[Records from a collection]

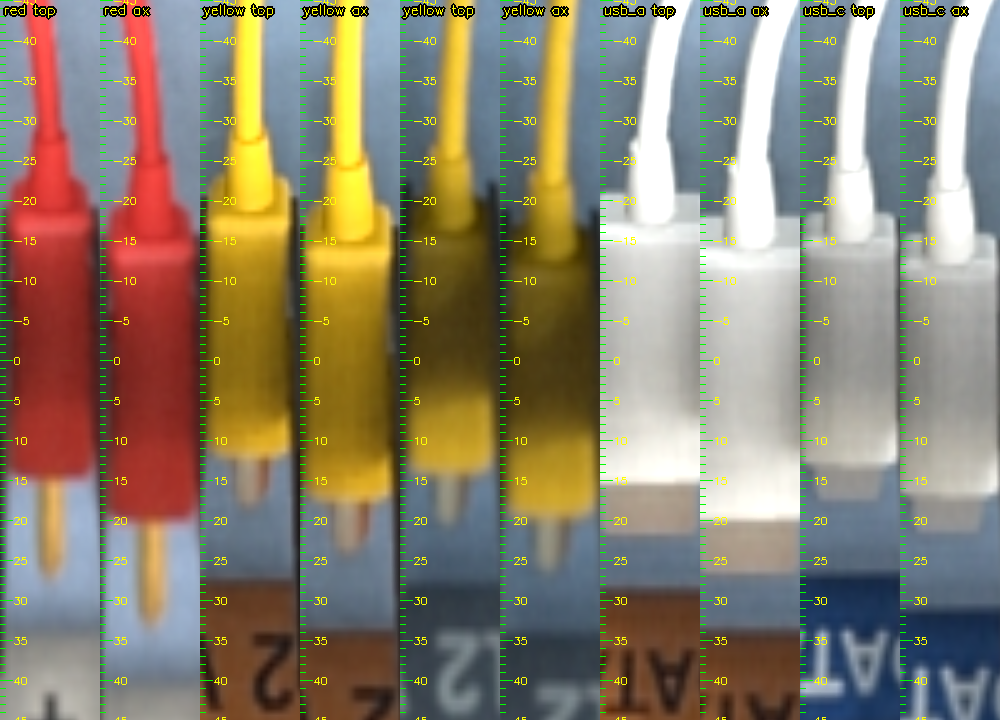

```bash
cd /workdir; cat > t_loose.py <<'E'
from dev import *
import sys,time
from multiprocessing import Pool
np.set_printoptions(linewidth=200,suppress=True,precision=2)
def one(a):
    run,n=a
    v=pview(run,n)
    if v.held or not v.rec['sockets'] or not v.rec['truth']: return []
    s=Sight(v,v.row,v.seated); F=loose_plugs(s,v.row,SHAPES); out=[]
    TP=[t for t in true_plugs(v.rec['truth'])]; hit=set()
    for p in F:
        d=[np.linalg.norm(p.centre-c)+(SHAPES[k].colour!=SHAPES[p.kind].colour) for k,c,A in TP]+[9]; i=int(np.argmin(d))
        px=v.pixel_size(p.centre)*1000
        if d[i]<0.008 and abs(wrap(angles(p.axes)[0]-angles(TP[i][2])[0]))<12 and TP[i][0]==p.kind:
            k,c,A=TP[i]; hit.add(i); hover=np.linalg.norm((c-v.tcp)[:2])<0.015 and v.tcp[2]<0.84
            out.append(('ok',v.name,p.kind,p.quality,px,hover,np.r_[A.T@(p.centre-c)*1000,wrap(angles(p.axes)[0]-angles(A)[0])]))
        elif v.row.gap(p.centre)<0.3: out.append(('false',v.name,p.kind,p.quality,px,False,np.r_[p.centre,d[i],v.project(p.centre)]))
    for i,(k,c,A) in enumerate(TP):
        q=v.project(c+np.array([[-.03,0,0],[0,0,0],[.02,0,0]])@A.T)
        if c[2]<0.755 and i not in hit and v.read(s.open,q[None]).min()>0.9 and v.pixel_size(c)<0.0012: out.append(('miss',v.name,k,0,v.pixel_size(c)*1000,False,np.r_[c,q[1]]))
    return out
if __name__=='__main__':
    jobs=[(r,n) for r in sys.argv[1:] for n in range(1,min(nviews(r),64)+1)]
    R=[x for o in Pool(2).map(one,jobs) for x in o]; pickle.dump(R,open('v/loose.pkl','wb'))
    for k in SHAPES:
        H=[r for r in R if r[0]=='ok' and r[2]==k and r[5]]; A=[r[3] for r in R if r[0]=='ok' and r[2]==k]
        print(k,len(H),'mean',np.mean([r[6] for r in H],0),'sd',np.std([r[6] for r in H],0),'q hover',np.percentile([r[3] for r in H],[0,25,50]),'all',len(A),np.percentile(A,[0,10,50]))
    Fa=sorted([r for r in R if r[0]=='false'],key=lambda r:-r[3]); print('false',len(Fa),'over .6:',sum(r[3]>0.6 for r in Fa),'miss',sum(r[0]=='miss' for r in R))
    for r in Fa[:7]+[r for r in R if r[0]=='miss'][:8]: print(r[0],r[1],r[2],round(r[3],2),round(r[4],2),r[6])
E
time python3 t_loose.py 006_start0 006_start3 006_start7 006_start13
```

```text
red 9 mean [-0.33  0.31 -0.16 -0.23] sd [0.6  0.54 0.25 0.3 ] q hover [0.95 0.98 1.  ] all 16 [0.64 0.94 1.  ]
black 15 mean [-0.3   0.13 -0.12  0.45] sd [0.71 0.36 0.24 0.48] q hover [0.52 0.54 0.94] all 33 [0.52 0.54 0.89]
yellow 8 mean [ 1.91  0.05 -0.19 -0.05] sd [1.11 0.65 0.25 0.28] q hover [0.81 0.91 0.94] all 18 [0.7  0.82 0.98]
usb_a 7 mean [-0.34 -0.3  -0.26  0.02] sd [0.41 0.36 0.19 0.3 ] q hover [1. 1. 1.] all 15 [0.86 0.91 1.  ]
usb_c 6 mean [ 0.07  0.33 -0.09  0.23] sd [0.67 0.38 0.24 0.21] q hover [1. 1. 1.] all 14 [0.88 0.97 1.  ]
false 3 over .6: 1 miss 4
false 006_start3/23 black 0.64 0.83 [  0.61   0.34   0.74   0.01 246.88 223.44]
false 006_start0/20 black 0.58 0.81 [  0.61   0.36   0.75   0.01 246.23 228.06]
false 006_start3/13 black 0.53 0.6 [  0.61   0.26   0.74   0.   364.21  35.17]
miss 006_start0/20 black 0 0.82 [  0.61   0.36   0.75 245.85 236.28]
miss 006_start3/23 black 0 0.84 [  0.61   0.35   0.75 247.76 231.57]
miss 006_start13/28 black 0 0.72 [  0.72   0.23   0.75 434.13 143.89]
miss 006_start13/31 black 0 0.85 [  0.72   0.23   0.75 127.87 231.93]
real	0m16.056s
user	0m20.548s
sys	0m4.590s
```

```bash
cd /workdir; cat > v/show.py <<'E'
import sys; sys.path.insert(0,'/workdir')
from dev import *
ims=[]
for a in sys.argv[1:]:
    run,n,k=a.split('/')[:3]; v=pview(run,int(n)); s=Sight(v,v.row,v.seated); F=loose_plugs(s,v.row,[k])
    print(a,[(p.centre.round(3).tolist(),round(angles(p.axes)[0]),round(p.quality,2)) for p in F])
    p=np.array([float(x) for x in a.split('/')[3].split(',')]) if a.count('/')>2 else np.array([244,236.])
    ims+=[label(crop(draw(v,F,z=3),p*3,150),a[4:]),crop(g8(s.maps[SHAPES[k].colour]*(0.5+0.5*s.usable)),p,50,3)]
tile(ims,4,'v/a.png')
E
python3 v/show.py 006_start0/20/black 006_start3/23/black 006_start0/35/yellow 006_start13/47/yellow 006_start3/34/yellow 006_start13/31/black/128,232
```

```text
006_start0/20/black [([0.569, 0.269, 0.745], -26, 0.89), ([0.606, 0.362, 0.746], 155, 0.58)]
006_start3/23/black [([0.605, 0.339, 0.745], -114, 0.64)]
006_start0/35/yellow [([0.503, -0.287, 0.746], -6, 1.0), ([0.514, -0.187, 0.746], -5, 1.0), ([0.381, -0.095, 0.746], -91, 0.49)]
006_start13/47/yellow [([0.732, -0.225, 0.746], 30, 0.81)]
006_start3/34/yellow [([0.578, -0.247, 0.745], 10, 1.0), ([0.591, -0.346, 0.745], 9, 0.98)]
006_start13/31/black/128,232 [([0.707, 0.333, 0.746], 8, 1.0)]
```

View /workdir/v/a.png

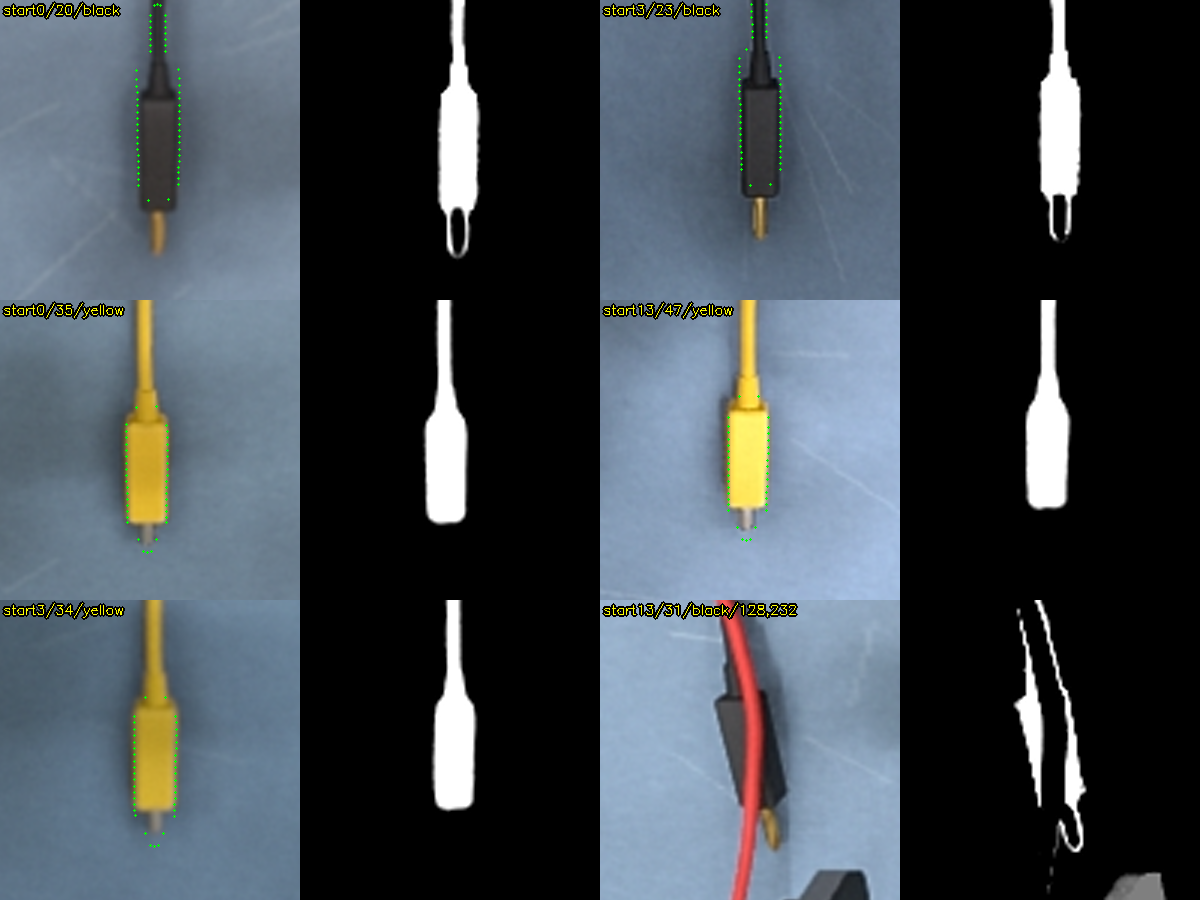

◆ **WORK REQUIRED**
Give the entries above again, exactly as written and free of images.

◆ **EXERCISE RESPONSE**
```bash
cd /workdir; cat > t_loose.py <<'E'
from dev import *
import sys,time
from multiprocessing import Pool
np.set_printoptions(linewidth=200,suppress=True,precision=2)
def one(a):
    run,n=a
    v=pview(run,n)
    if v.held or not v.rec['sockets'] or not v.rec['truth']: return []
    s=Sight(v,v.row,v.seated); F=loose_plugs(s,v.row,SHAPES); out=[]
    TP=[t for t in true_plugs(v.rec['truth'])]; hit=set()
    for p in F:
        d=[np.linalg.norm(p.centre-c)+(SHAPES[k].colour!=SHAPES[p.kind].colour) for k,c,A in TP]+[9]; i=int(np.argmin(d))
        px=v.pixel_size(p.centre)*1000
        if d[i]<0.008 and abs(wrap(angles(p.axes)[0]-angles(TP[i][2])[0]))<12 and TP[i][0]==p.kind:
            k,c,A=TP[i]; hit.add(i); hover=np.linalg.norm((c-v.tcp)[:2])<0.015 and v.tcp[2]<0.84
            out.append(('ok',v.name,p.kind,p.quality,px,hover,np.r_[A.T@(p.centre-c)*1000,wrap(angles(p.axes)[0]-angles(A)[0])]))
        elif v.row.gap(p.centre)<0.3: out.append(('false',v.name,p.kind,p.quality,px,False,np.r_[p.centre,d[i],v.project(p.centre)]))
    for i,(k,c,A) in enumerate(TP):
        q=v.project(c+np.array([[-.03,0,0],[0,0,0],[.02,0,0]])@A.T)
        if c[2]<0.755 and i not in hit and v.read(s.open,q[None]).min()>0.9 and v.pixel_size(c)<0.0012: out.append(('miss',v.name,k,0,v.pixel_size(c)*1000,False,np.r_[c,q[1]]))
    return out
if __name__=='__main__':
    jobs=[(r,n) for r in sys.argv[1:] for n in range(1,min(nviews(r),64)+1)]
    R=[x for o in Pool(2).map(one,jobs) for x in o]; pickle.dump(R,open('v/loose.pkl','wb'))
    for k in SHAPES:
        H=[r for r in R if r[0]=='ok' and r[2]==k and r[5]]; A=[r[3] for r in R if r[0]=='ok' and r[2]==k]
        print(k,len(H),'mean',np.mean([r[6] for r in H],0),'sd',np.std([r[6] for r in H],0),'q hover',np.percentile([r[3] for r in H],[0,25,50]),'all',len(A),np.percentile(A,[0,10,50]))
    Fa=sorted([r for r in R if r[0]=='false'],key=lambda r:-r[3]); print('false',len(Fa),'over .6:',sum(r[3]>0.6 for r in Fa),'miss',sum(r[0]=='miss' for r in R))
    for r in Fa[:7]+[r for r in R if r[0]=='miss'][:8]: print(r[0],r[1],r[2],round(r[3],2),round(r[4],2),r[6])
E
time python3 t_loose.py 006_start0 006_start3 006_start7 006_start13
```

```text
red 9 mean [-0.33  0.31 -0.16 -0.23] sd [0.6  0.54 0.25 0.3 ] q hover [0.95 0.98 1.  ] all 16 [0.64 0.94 1.  ]
black 15 mean [-0.3   0.13 -0.12  0.45] sd [0.71 0.36 0.24 0.48] q hover [0.52 0.54 0.94] all 33 [0.52 0.54 0.89]
yellow 8 mean [ 1.91  0.05 -0.19 -0.05] sd [1.11 0.65 0.25 0.28] q hover [0.81 0.91 0.94] all 18 [0.7  0.82 0.98]
usb_a 7 mean [-0.34 -0.3  -0.26  0.02] sd [0.41 0.36 0.19 0.3 ] q hover [1. 1. 1.] all 15 [0.86 0.91 1.  ]
usb_c 6 mean [ 0.07  0.33 -0.09  0.23] sd [0.67 0.38 0.24 0.21] q hover [1. 1. 1.] all 14 [0.88 0.97 1.  ]
false 3 over .6: 1 miss 4
false 006_start3/23 black 0.64 0.83 [  0.61   0.34   0.74   0.01 246.88 223.44]
false 006_start0/20 black 0.58 0.81 [  0.61   0.36   0.75   0.01 246.23 228.06]
false 006_start3/13 black 0.53 0.6 [  0.61   0.26   0.74   0.   364.21  35.17]
miss 006_start0/20 black 0 0.82 [  0.61   0.36   0.75 245.85 236.28]
miss 006_start3/23 black 0 0.84 [  0.61   0.35   0.75 247.76 231.57]
miss 006_start13/28 black 0 0.72 [  0.72   0.23   0.75 434.13 143.89]
miss 006_start13/31 black 0 0.85 [  0.72   0.23   0.75 127.87 231.93]
real	0m16.056s
user	0m20.548s
sys	0m4.590s
```

```bash
cd /workdir; cat > v/show.py <<'E'
import sys; sys.path.insert(0,'/workdir')
from dev import *
ims=[]
for a in sys.argv[1:]:
    run,n,k=a.split('/')[:3]; v=pview(run,int(n)); s=Sight(v,v.row,v.seated); F=loose_plugs(s,v.row,[k])
    print(a,[(p.centre.round(3).tolist(),round(angles(p.axes)[0]),round(p.quality,2)) for p in F])
    p=np.array([float(x) for x in a.split('/')[3].split(',')]) if a.count('/')>2 else np.array([244,236.])
    ims+=[label(crop(draw(v,F,z=3),p*3,150),a[4:]),crop(g8(s.maps[SHAPES[k].colour]*(0.5+0.5*s.usable)),p,50,3)]
tile(ims,4,'v/a.png')
E
python3 v/show.py 006_start0/20/black 006_start3/23/black 006_start0/35/yellow 006_start13/47/yellow 006_start3/34/yellow 006_start13/31/black/128,232
```

```text
006_start0/20/black [([0.569, 0.269, 0.745], -26, 0.89), ([0.606, 0.362, 0.746], 155, 0.58)]
006_start3/23/black [([0.605, 0.339, 0.745], -114, 0.64)]
006_start0/35/yellow [([0.503, -0.287, 0.746], -6, 1.0), ([0.514, -0.187, 0.746], -5, 1.0), ([0.381, -0.095, 0.746], -91, 0.49)]
006_start13/47/yellow [([0.732, -0.225, 0.746], 30, 0.81)]
006_start3/34/yellow [([0.578, -0.247, 0.745], 10, 1.0), ([0.591, -0.346, 0.745], 9, 0.98)]
006_start13/31/black/128,232 [([0.707, 0.333, 0.746], 8, 1.0)]
```

View /workdir/v/a.png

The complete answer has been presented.